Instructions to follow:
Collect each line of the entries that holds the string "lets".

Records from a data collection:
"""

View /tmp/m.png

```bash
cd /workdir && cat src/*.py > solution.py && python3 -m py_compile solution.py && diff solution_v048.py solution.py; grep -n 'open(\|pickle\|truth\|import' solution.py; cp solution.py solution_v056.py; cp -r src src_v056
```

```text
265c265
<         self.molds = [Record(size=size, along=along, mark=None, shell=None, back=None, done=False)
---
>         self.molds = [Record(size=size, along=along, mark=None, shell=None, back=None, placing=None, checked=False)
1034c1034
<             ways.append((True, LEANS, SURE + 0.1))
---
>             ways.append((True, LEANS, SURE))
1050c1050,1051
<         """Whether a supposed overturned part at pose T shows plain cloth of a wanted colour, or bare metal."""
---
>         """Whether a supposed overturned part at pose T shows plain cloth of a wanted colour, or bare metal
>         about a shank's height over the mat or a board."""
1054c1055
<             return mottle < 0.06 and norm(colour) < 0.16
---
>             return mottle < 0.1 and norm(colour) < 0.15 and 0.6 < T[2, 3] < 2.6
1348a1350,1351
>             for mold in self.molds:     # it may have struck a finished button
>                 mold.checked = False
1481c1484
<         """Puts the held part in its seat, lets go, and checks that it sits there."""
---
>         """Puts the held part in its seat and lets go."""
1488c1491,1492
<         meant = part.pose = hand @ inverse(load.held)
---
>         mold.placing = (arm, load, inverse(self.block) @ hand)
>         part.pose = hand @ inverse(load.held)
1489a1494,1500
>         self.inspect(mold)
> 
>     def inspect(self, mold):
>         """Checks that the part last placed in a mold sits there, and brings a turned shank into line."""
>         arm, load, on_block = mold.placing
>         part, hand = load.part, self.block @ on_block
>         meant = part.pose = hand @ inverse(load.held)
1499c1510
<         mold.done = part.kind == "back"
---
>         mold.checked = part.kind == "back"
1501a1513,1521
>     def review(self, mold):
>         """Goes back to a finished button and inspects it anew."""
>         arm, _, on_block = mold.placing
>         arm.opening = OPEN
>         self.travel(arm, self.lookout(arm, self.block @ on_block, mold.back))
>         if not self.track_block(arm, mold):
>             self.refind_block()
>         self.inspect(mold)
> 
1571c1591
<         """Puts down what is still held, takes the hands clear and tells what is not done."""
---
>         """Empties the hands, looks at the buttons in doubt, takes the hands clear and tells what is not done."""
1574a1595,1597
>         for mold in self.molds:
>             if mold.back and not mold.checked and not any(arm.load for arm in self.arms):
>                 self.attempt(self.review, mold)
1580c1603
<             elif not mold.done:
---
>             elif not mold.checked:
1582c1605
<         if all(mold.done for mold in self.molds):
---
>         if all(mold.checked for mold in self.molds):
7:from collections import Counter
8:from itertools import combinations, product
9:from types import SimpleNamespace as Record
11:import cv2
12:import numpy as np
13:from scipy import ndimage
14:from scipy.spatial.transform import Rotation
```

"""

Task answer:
<         """Puts the held part in its seat, lets go, and checks that it sits there."""
>         """Puts the held part in its seat and lets go."""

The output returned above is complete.